Peter Bailey


Storytelling with Dialogue: A Critical Role Dungeons and Dragons Dataset
Revanth Rameshkumar | Peter Bailey
Proceedings of the 58th Annual Meeting of the Association for Computational Linguistics

This paper describes the Critical Role Dungeons and Dragons Dataset (CRD3) and related analyses. Critical Role is an unscripted, live-streamed show where a fixed group of people play Dungeons and Dragons, an open-ended role-playing game. The dataset is collected from 159 Critical Role episodes transcribed to text dialogues, consisting of 398,682 turns. It also includes corresponding abstractive summaries collected from the Fandom wiki. The dataset is linguistically unique in that the narratives are generated entirely through player collaboration and spoken interaction. For each dialogue, there are a large number of turns, multiple abstractive summaries with varying levels of detail, and semantic ties to the previous dialogues.
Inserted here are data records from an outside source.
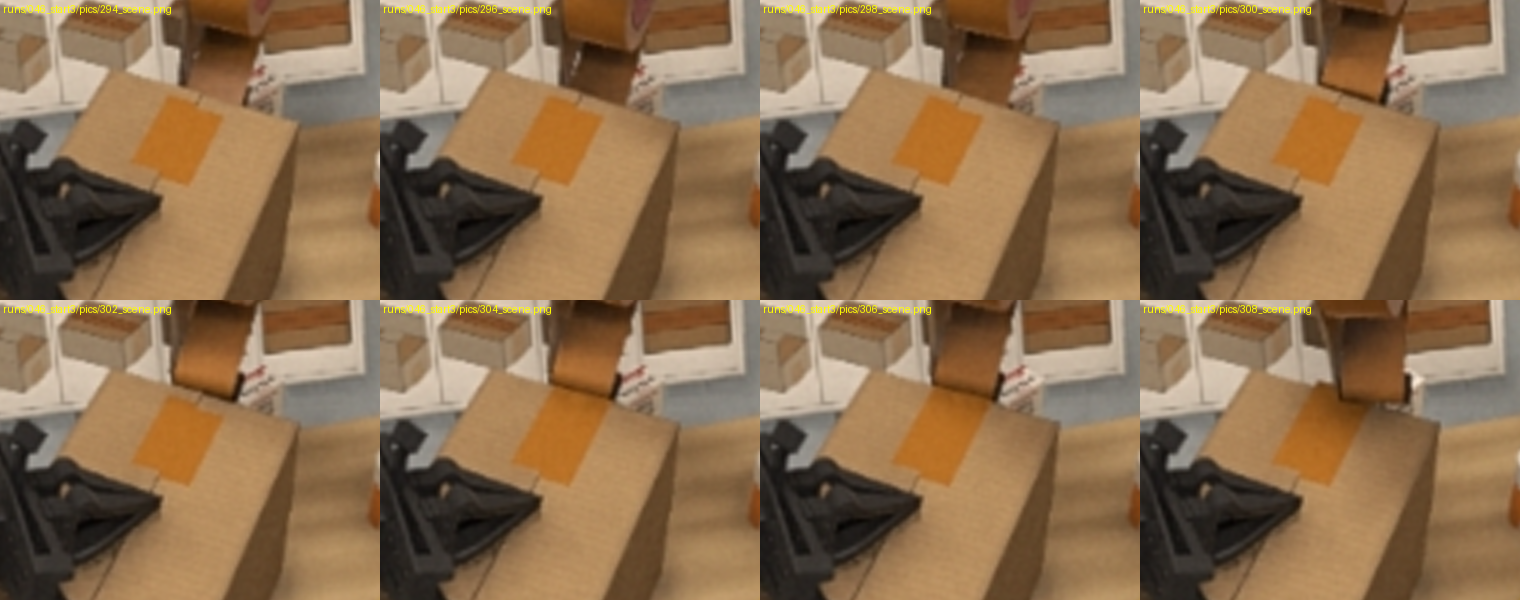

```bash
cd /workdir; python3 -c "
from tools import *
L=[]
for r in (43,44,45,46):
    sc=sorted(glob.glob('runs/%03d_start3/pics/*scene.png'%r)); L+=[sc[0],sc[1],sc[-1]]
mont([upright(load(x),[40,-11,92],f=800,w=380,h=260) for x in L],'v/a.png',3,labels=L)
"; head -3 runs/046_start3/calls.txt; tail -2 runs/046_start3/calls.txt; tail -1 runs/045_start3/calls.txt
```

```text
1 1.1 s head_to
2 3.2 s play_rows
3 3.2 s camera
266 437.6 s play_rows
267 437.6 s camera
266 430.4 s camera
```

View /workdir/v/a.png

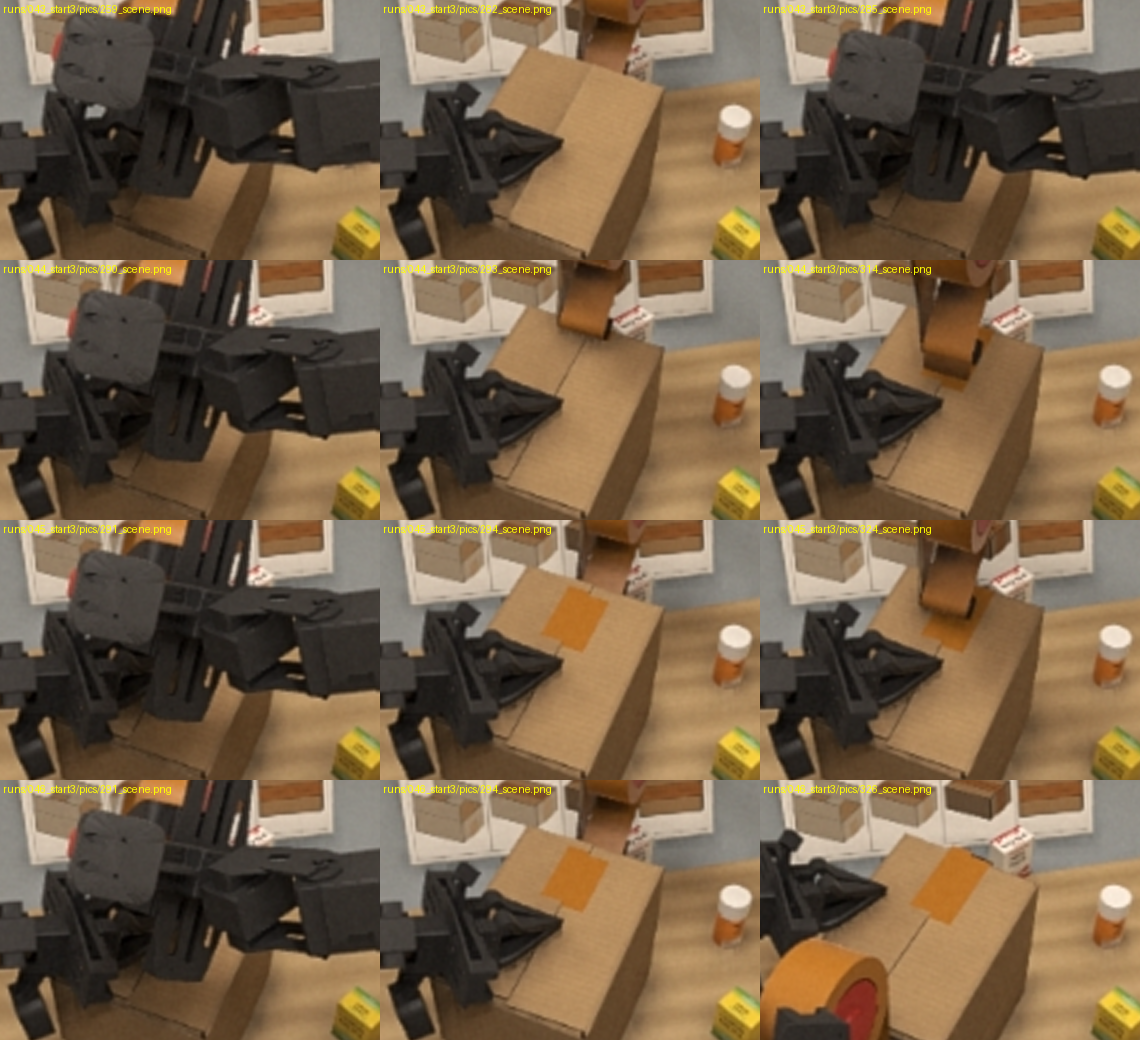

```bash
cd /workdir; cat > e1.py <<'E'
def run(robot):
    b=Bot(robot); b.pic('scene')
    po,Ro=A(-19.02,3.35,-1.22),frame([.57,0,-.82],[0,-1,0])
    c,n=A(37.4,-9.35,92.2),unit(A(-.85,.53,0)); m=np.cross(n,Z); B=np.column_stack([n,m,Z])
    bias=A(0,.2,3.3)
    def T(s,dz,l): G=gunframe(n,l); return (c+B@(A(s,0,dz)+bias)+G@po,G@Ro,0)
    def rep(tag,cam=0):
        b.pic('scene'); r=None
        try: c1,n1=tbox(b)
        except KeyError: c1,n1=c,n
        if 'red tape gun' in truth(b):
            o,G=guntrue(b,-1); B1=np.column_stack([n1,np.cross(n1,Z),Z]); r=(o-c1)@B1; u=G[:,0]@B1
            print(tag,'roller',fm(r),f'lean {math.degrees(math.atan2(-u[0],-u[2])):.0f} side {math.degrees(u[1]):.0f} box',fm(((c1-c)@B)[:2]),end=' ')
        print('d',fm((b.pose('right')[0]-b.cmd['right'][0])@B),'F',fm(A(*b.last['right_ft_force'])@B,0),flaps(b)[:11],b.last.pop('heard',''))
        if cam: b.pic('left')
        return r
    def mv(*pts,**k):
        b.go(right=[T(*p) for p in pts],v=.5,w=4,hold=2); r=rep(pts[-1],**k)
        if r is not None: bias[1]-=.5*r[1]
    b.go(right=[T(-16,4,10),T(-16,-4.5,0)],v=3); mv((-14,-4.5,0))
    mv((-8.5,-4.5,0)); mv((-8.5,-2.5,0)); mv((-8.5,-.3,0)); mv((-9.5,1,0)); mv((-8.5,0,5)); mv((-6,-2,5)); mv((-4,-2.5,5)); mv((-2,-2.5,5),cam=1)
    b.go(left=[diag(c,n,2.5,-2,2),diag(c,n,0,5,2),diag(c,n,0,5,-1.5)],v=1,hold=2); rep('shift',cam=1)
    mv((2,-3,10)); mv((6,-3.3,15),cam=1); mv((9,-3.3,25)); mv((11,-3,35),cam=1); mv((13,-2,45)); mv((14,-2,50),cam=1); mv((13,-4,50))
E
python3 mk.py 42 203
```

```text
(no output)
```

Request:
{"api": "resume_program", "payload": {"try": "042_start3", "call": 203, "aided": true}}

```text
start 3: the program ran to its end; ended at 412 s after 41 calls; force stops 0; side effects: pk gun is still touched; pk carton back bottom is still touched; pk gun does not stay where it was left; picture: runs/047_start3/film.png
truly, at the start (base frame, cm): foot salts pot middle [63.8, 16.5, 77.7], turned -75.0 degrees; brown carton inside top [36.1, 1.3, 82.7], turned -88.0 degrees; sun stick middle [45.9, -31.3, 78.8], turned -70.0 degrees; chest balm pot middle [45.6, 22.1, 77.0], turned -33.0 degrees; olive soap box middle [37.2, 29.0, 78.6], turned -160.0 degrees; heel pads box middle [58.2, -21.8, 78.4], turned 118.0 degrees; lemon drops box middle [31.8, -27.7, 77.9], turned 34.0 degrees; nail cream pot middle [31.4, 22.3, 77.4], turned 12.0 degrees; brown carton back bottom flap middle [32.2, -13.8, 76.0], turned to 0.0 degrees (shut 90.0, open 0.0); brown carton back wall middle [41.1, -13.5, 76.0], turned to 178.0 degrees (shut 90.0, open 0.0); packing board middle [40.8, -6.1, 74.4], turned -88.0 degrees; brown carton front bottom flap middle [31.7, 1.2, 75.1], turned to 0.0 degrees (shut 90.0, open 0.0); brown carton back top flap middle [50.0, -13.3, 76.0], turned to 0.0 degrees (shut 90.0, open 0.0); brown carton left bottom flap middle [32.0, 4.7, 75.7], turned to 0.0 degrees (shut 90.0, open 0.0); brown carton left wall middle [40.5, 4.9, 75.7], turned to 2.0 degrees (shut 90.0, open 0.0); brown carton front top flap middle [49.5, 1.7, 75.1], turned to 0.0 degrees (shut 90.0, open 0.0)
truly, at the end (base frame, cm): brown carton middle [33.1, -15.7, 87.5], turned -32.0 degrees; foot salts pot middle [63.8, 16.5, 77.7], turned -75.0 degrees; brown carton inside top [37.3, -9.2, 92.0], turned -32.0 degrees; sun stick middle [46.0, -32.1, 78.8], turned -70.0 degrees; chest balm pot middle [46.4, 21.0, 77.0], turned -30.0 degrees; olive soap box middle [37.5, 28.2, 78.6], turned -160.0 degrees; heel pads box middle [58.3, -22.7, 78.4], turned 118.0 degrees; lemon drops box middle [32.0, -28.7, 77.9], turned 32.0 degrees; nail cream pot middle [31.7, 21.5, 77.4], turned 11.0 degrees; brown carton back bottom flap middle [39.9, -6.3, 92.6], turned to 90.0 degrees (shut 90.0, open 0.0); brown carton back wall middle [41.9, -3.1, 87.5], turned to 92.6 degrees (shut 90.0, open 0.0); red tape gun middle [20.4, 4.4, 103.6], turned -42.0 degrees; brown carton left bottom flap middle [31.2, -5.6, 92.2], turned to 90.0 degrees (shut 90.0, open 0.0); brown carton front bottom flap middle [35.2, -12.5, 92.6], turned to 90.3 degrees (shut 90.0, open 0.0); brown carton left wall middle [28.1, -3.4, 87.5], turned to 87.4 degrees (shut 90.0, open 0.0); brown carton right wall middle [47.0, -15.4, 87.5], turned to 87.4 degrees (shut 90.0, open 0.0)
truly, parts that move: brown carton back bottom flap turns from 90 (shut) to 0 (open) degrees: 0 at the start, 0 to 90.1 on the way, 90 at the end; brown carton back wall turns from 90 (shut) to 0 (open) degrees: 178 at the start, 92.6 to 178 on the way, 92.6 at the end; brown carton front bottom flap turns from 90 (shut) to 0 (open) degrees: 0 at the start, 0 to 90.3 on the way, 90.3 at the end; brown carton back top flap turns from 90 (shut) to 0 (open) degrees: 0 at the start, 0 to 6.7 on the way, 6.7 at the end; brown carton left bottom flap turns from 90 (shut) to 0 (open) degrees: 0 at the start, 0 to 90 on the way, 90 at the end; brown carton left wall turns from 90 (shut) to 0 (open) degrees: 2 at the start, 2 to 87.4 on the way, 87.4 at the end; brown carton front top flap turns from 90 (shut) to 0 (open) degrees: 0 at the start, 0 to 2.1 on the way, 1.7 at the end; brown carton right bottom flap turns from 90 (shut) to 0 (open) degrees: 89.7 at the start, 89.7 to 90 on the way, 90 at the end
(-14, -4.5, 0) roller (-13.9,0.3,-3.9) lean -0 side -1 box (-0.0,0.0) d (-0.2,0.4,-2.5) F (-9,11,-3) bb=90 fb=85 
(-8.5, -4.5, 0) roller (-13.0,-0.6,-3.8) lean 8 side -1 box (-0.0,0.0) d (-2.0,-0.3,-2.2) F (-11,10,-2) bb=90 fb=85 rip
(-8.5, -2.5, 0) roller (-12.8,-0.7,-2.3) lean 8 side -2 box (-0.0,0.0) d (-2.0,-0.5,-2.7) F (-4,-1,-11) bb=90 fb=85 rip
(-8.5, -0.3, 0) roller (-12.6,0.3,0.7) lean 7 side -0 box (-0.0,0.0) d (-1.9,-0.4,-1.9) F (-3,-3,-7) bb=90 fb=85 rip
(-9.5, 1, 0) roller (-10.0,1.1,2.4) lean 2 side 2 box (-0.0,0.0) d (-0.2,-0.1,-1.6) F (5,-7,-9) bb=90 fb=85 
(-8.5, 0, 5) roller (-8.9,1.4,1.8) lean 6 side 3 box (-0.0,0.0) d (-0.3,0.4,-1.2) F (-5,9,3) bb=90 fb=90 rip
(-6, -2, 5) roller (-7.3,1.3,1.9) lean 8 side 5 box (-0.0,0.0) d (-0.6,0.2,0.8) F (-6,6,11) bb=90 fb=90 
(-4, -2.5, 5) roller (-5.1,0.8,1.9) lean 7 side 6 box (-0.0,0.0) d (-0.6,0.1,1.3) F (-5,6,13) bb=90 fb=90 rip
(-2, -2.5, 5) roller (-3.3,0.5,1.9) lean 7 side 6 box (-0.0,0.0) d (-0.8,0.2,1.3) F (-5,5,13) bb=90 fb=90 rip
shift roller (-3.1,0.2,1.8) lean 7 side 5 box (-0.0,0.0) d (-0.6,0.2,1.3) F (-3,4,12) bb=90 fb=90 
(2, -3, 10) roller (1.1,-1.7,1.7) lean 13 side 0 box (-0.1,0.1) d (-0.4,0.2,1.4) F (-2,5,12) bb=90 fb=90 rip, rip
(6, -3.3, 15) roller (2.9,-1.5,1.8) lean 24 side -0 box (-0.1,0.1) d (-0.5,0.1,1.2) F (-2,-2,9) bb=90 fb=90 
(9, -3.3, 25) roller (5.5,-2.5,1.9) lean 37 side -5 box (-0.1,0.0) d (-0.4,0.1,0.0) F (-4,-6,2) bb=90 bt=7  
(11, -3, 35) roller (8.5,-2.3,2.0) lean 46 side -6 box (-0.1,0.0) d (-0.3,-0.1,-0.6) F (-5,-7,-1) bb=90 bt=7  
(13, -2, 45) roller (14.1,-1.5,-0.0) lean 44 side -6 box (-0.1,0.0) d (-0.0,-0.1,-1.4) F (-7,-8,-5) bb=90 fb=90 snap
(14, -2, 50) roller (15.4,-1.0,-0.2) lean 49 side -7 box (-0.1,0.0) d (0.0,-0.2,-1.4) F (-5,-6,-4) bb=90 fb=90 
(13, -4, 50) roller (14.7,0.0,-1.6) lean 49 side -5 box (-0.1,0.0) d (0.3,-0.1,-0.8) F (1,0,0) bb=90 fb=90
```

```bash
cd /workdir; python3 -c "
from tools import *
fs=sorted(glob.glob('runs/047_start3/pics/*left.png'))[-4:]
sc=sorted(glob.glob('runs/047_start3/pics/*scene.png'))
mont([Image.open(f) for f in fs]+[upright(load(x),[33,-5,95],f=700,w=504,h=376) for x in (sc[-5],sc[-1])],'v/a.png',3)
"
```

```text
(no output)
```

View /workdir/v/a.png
In addition, we provide a data augmentation method that produces 34,243 summary-dialogue chunk pairs to support current neural ML approaches, and we provide an abstractive summarization benchmark and evaluation.


Diversifying Reply Suggestions Using a Matching-Conditional Variational Autoencoder
Budhaditya Deb | Peter Bailey | Milad Shokouhi
Proceedings of the 2019 Conference of the North American Chapter of the Association for Computational Linguistics: Human Language Technologies, Volume 2 (Industry Papers)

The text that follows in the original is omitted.